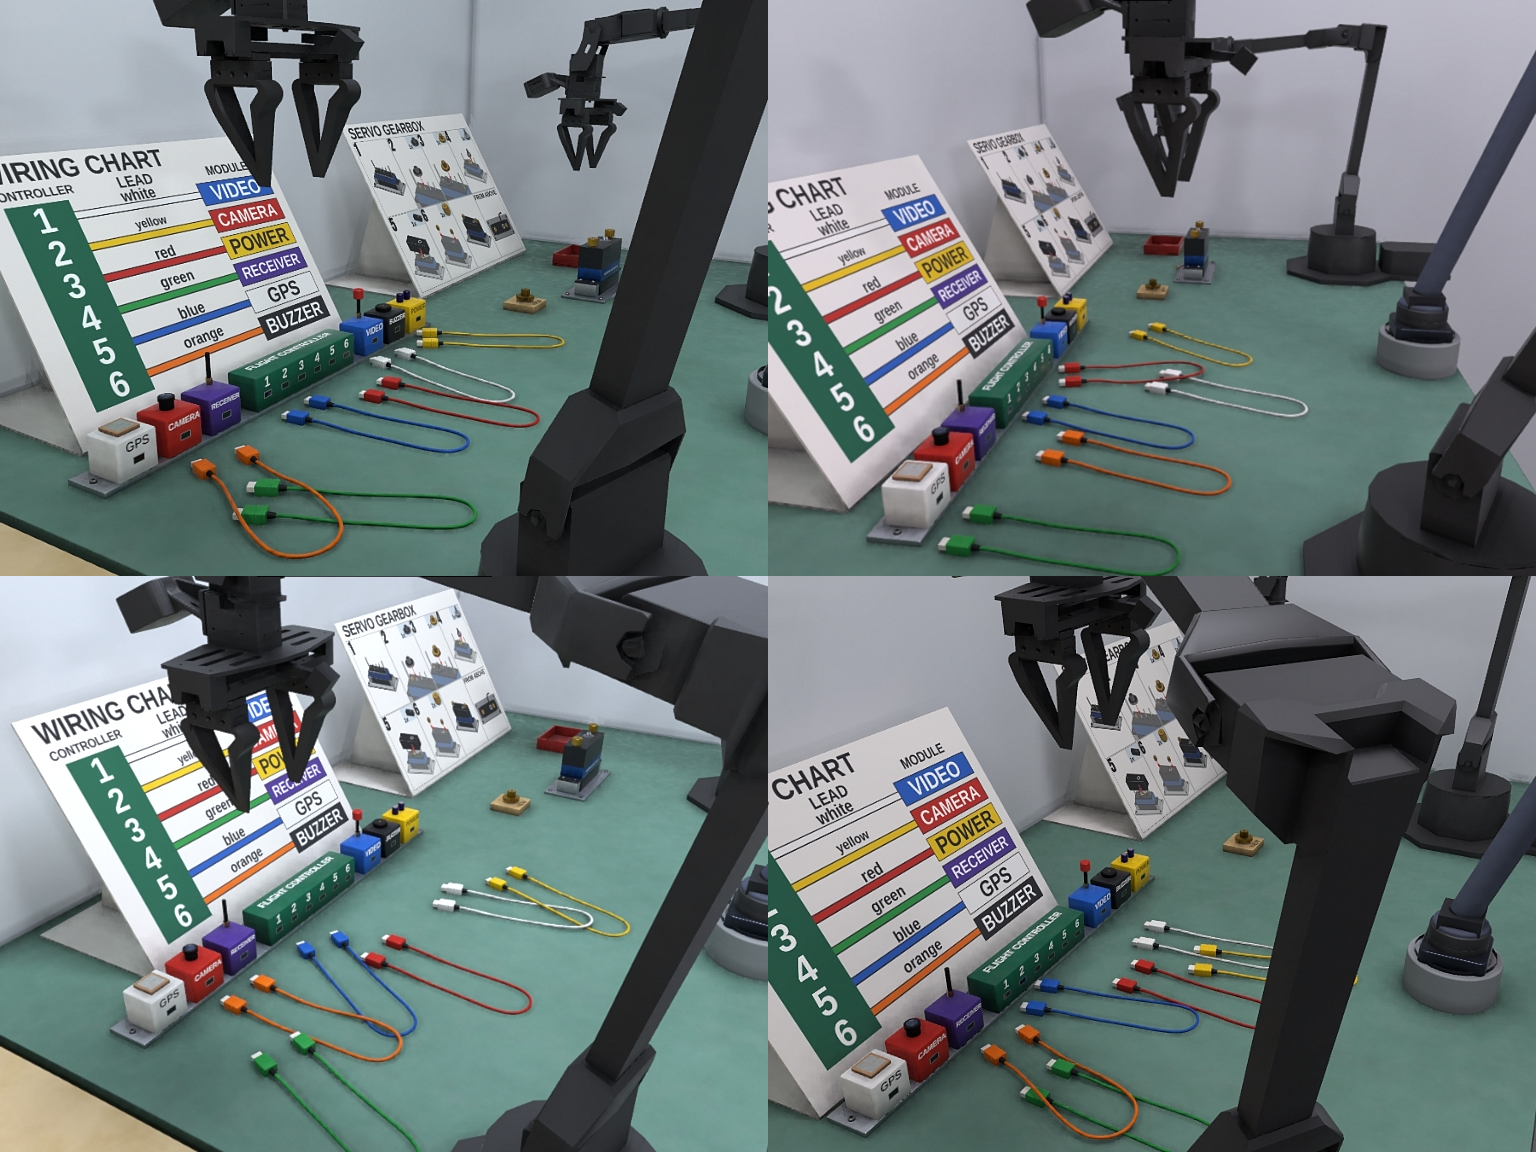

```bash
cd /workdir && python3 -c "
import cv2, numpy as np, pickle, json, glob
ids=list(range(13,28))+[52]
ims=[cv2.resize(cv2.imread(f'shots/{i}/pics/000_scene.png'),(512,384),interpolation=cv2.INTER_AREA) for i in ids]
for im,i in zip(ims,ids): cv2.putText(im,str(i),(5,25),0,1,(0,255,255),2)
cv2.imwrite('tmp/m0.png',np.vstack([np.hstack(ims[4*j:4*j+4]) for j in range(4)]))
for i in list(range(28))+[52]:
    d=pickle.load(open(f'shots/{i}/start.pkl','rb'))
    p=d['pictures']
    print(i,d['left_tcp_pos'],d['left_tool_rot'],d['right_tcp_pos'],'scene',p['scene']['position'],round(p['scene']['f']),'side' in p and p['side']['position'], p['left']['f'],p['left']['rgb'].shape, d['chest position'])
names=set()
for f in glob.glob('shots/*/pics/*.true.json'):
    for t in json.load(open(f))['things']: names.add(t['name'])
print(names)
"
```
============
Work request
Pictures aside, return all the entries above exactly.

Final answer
```bash
cd /workdir && python3 -c "
import cv2, numpy as np, pickle, json, glob
ids=list(range(13,28))+[52]
ims=[cv2.resize(cv2.imread(f'shots/{i}/pics/000_scene.png'),(512,384),interpolation=cv2.INTER_AREA) for i in ids]
for im,i in zip(ims,ids): cv2.putText(im,str(i),(5,25),0,1,(0,255,255),2)
cv2.imwrite('tmp/m0.png',np.vstack([np.hstack(ims[4*j:4*j+4]) for j in range(4)]))
for i in list(range(28))+[52]:
    d=pickle.load(open(f'shots/{i}/start.pkl','rb'))
    p=d['pictures']
    print(i,d['left_tcp_pos'],d['left_tool_rot'],d['right_tcp_pos'],'scene',p['scene']['position'],round(p['scene']['f']),'side' in p and p['side']['position'], p['left']['f'],p['left']['rgb'].shape, d['chest position'])
names=set()
for f in glob.glob('shots/*/pics/*.true.json'):
    for t in json.load(open(f))['things']: names.add(t['name'])
print(names)
"
```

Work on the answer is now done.